Resulta claro en el libro de los Hechos Act_5:30-31, que el arrepentimiento acompaña al
perdón. Leemos en el versículo 31, que Jesús fue ensalzado para dar «arrepentimiento y perdón
de pecados.» Estas dos bendiciones se desprenden de las manos sagradas una vez clavadas al
madero, de las manos de Aquel que ahora está en la gloria. Arrepentimiento y perdón están
entrelazados por el propósito eterno de Dios. Lo que Dios ha juntado, no lo separe el hombre.

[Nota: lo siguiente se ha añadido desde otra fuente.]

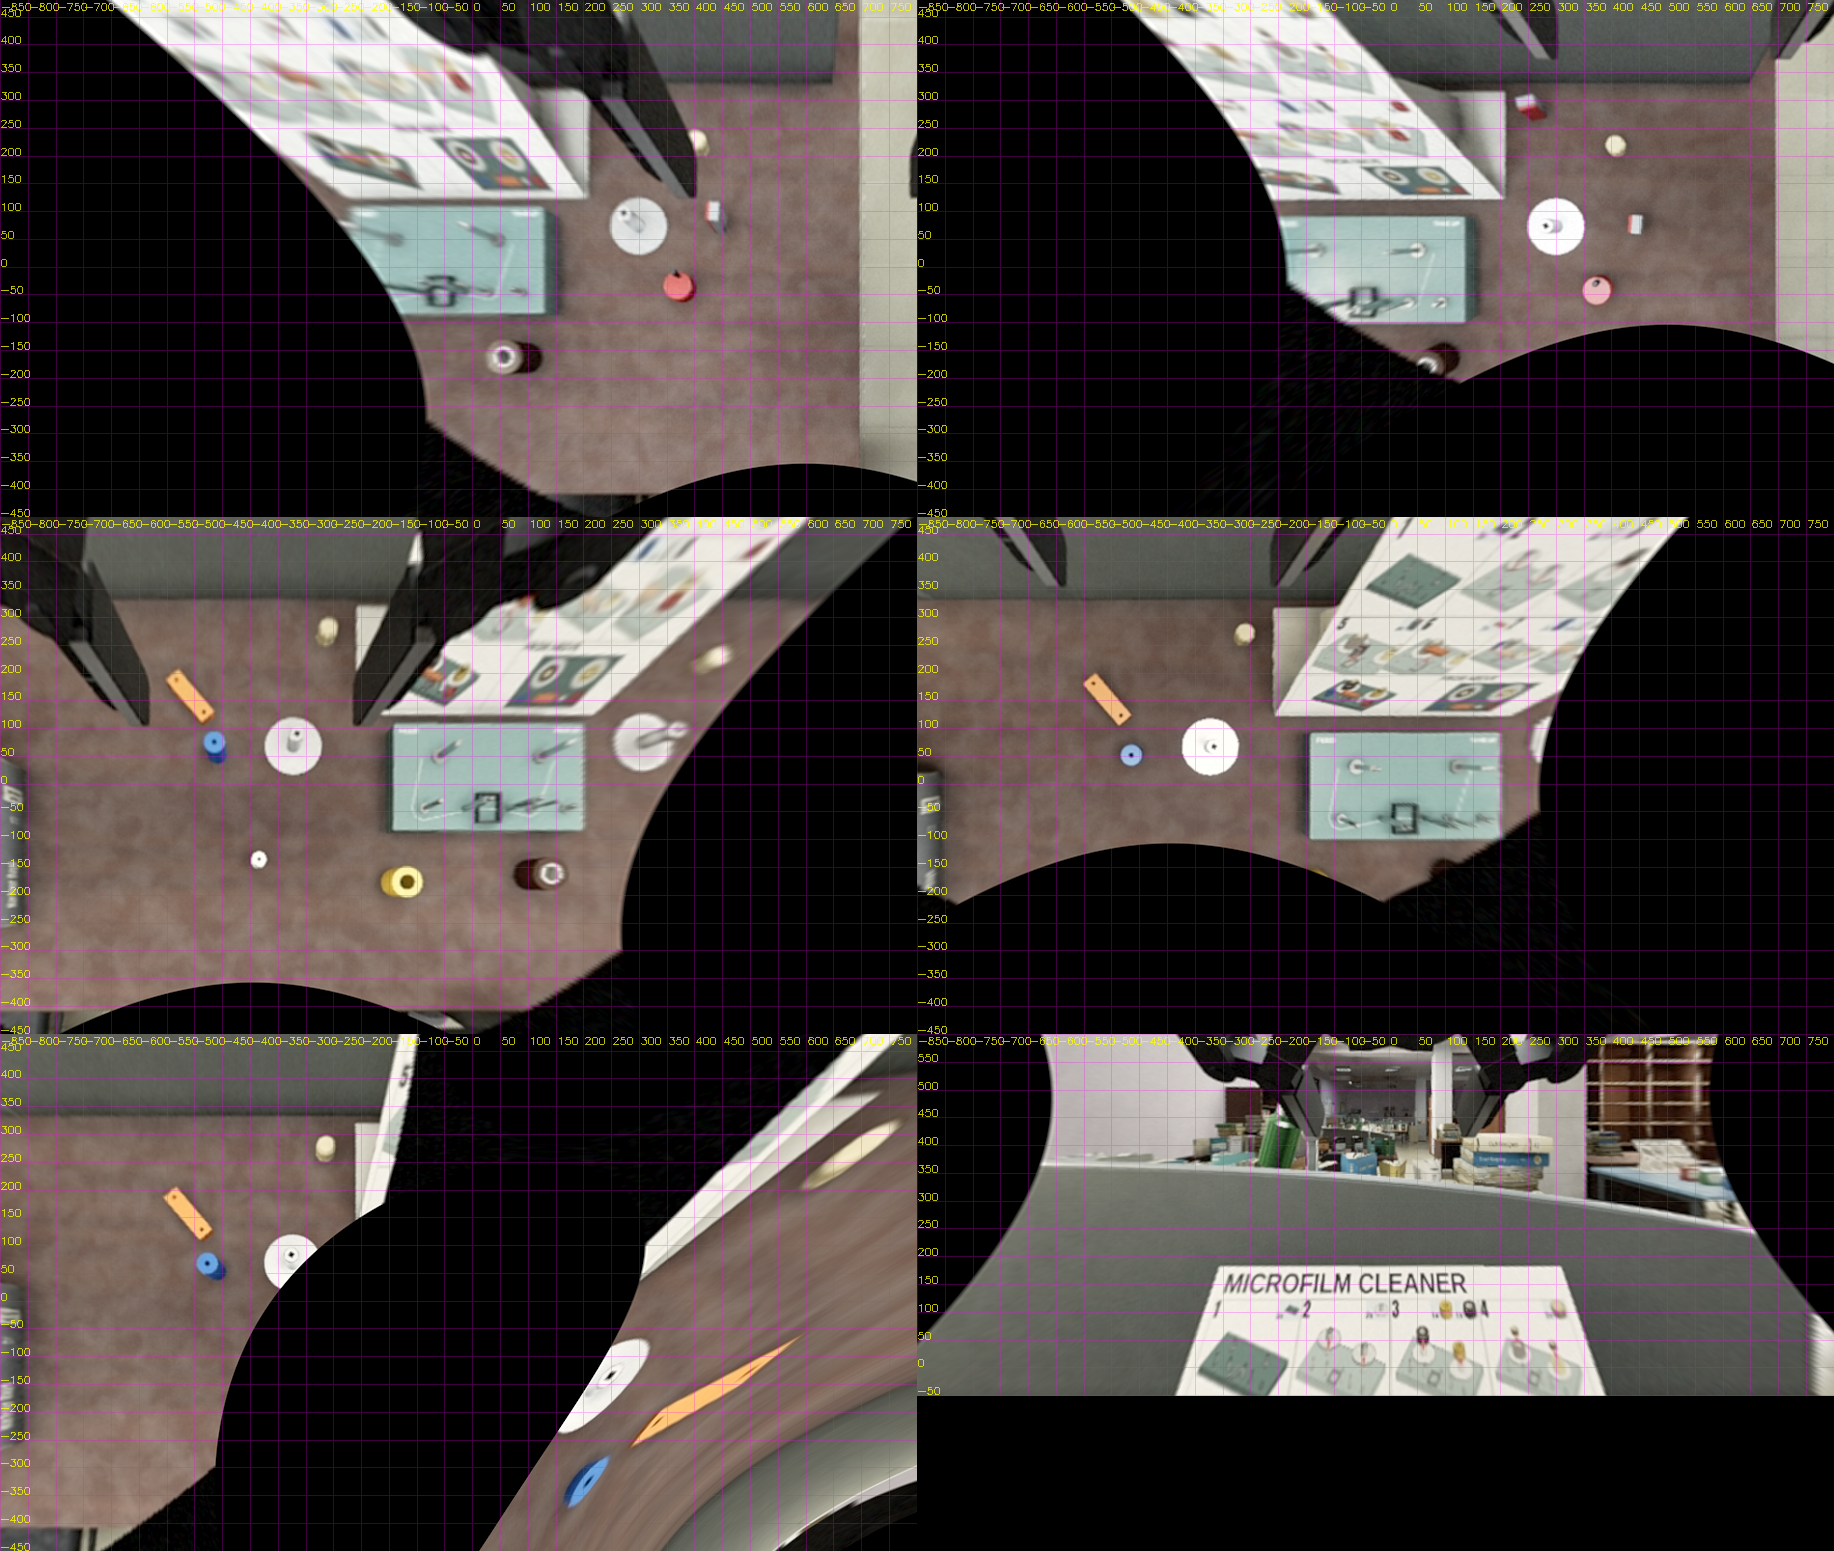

El arrepentimiento debe ser compañero del perdón, y verás que así es, pensando un poco
sobre el caso. No es posible que se conceda el perdón a un pecador no arrepentido. Tal cosa le
aprobaría sus malos caminos y le haría pensar poco en la culpa del pecado. Si el Señor dijera:
«Tu amas el pecado, vives en él y vas de mal en peor, pero no importa, yo te perdono,» esto
equivaldría a la proclamación de una infame libertad de pecar. Equivaldría a poner en duda los
fundamentos de todo orden social, resultando de ello el desorden moral. No podría yo explicar
los escándalos innumerables que resultarían ineludiblemente, si se pudieran separar el
arrepentimiento y el perdón quitándose el pecado mientras que el pecador lo amara como
siempre.
Es del todo natural que si creemos en La Santidad de Dios, es positivo que si
continuamos en el pecado no queriendo arrepentirnos del mismo, no podemos esperar que Dios
nos perdone, pero si, recogeremos las consecuencias de nuestra terquedad. Según la bondad
infinita de Dios se nos promete que, si abandonamos nuestro pecado confesándolo, aceptando
por fe la gracia que esta en Cristo Jesús, Dios «es fiel y justo para que nos perdone nuestros
pecados, y limpiarnos de toda maldad» (1Jn_1:9). Pero mientras tanto que Dios viva, no puede
haber promesa de misericordia para los que continúan en sus malos caminos negándose a
reconocer sus transgresiones. Ciertamente no hay rebelde que pueda esperar que su Rey le
perdone mientras que prosiga en rebeldía manifiesta. Nadie puede ser tan loco que se imagine
que el Juez de toda la tierra borre nuestros pecados, si rehusamos arrepentirnos y confesarlos
nosotros mismos.
Además, esto es así a causa de la Perfección de la Misericordia Divina. Una misericordia
que perdona el pecado, dejando al pecador viviendo en el pecado, sería insuficiente y superficial,
en verdad. Sería una misericordia deforme. ¿Cuál de los dos privilegios piensas que es el mayor:
borrar la culpa del pecado o librar del poder del pecado? No trataré de pesar en una balanza dos
misericordias sin igual. Ninguna de ellas nos alcanzaría sino mediante la sangre preciosa de
Cristo. Pero me parece que la salvación del poder del pecado, al ser santificado, al ser hecho
semejante a Dios, debe considerarse la mayor de las dos, si alguna comparación tuviéramos que
hacer. Favor incalculable es el perdón.
En el Salmo Psa_103:3; hacemos esta, la nota primera: «Él es quien perdona todas tus
iniquidades.» Pero si pudiéramos alcanzar el perdón, y luego tener permiso de amar el pecado,
practicar la iniquidad y revolcarnos en el fango de los vicios, ¿para que nos serviría tal perdón?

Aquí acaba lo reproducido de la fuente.